In this case, they have. Paul Krugman noted that the debt deal
“will damage an already depressed economy; it will probably make America’s long-run deficit problem worse, not better; and most important, by demonstrating that raw extortion works and carries no political cost, it will take America a long way down the road to banana-republic status….Republicans will surely be emboldened by the way Mr. Obama keeps folding in the face of their threats.”
Joe Nocera added, “America’s real crisis is not a debt crisis. It’s an unemployment crisis. Yet this agreement not only doesn’t address unemployment, it’s guaranteed to make it worse.”
Plenty of people have already explored in detail how bad the debt compromise is. For those who consider themselves part of a social movement Left, the real conversation concerns something different: namely, how we can avoid being betrayed again.
Progressives felt hugely let down last December when President Obama caved on extending the Bush tax cuts. And they almost uniformly feel betrayed now. Yet this problem is not exclusive to Obama. Certainly, the Left felt just as badly abused under Clinton. (NAFTA anyone?) And the history of ill feeling toward the actions of Democratic presidents could be traced back much further.
Some argue that we should not be surprised that Obama has crafted the compromises he has. Rather than assuming he’s a poor negotiator whose blundering is undermining progressive outcomes, they contend, we’re better off recognizing that Obama isn’t actually seeking progressive outcomes. Salon’s Glenn Greenwald, a leading advocate of this position, argued in April:
“I read all of these laments from liberal pundits that Obama isn’t pursuing the right negotiating tactics, that he’s not being as shrewd as he should be. He’s pursuing exactly the right negotiating tactics and is being extremely shrewd—he just doesn’t want the same results that these liberal pundits want and which they like to imagine the President wants, too.
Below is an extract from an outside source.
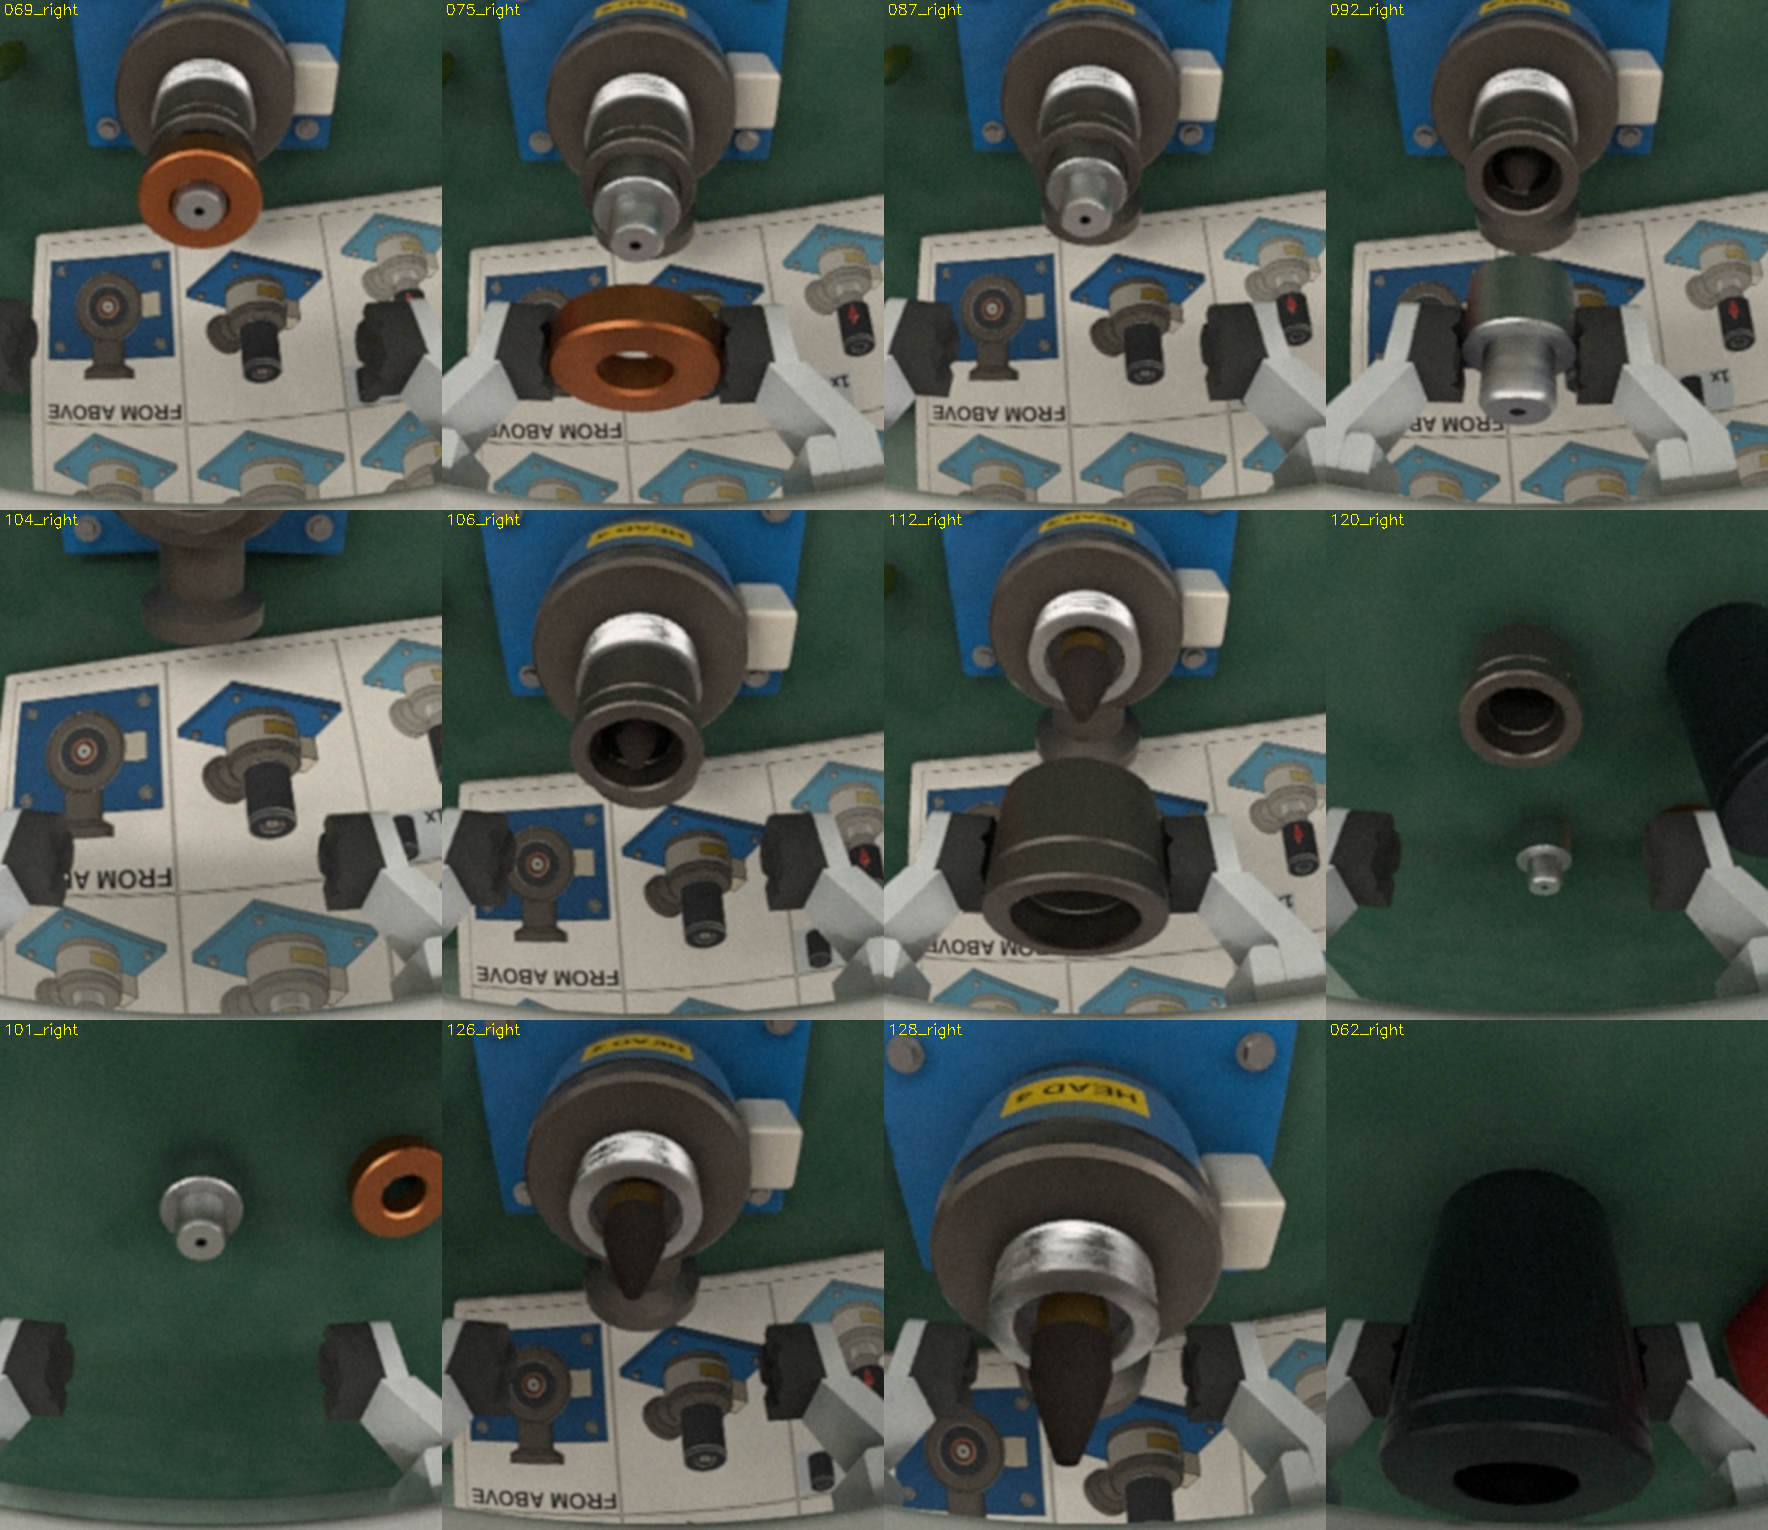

He’s not trying to prevent budget cuts or entitlement reforms; he wants exactly those things because of how politically beneficial they are to him—to say nothing of whether he agrees with them on the merits.”
Greenwald added to his position this week by countering the idea that Obama was “forced into” the current debt deal “by the Tea Party hostage-takers”:
“For those who believe this narrative, please confront the evidence there; how anyone can claim in the face of all that evidence that the President was “forced” into making these cuts—as opposed to having eagerly sought them—is mystifying indeed. And, as I set forth there, there were ample steps he could have taken had he actually wanted leverage against the GOP; the very idea that negotiating steps so obvious to every progressive pundit somehow eluded the President and his vast army of advisers is absurd on its face.”
I think this line of reasoning has been a useful counterpoint to the widespread liberal tendency to make excuses for Obama and to claim him as someone who may be faring poorly against a rabid Republican Congress, but who is still a progressive at heart. It’s also useful for highlighting the Democratic tendency to campaign as a liberal (or at least as a center-leftist), and then govern as a market-focused neoliberal—as opposed as the Republican tendency to campaign as a moderate and then govern as a hard-right conservative.
Yet, while it was valuable as a corrective, I think the argument has problems of its own. Those who claim that the president is, at heart, a conservative (or at least a right-leaning centrist) are ultimately engaged in the same process of trying to discern the nature of the “true Obama.” And in the same way there is a yearning hopefulness—and perhaps a naivete—in the “progressive at heart” position, there’s a type of smugness in the “conservative at heart” position that I find troubling. It usually contains some contempt for those yearners, and I think that’s a problem. Any mass movement pushing toward the left in America in the future will certainly need to rely on a base of people who are hoping—even against the evidence—that Obama wants to advance progressive goals. We should take these hopes as signs of support for a more socially just and economically equitable political program, not merely dismiss them as foolishness.
Beyond that, I don’t think it is necessary that we divine Obama’s true desires. We don’t need to know what policies he’d chose in his heart of hearts. I think it is more useful to see the president as someone who is being constantly lobbied and pushed to appease different interests. He is surrounded by appointees representing a variety of ideological positions. Many of them are far more conservative than I would like (as are Washington Democrats as a whole), while some are solid progressives. Through the work of its many and varied branches, the administration is doing some things that are admirable (as I have argued with regard to the Department of Labor) and some things that totally stink (as I am inclined to say of the Department of State).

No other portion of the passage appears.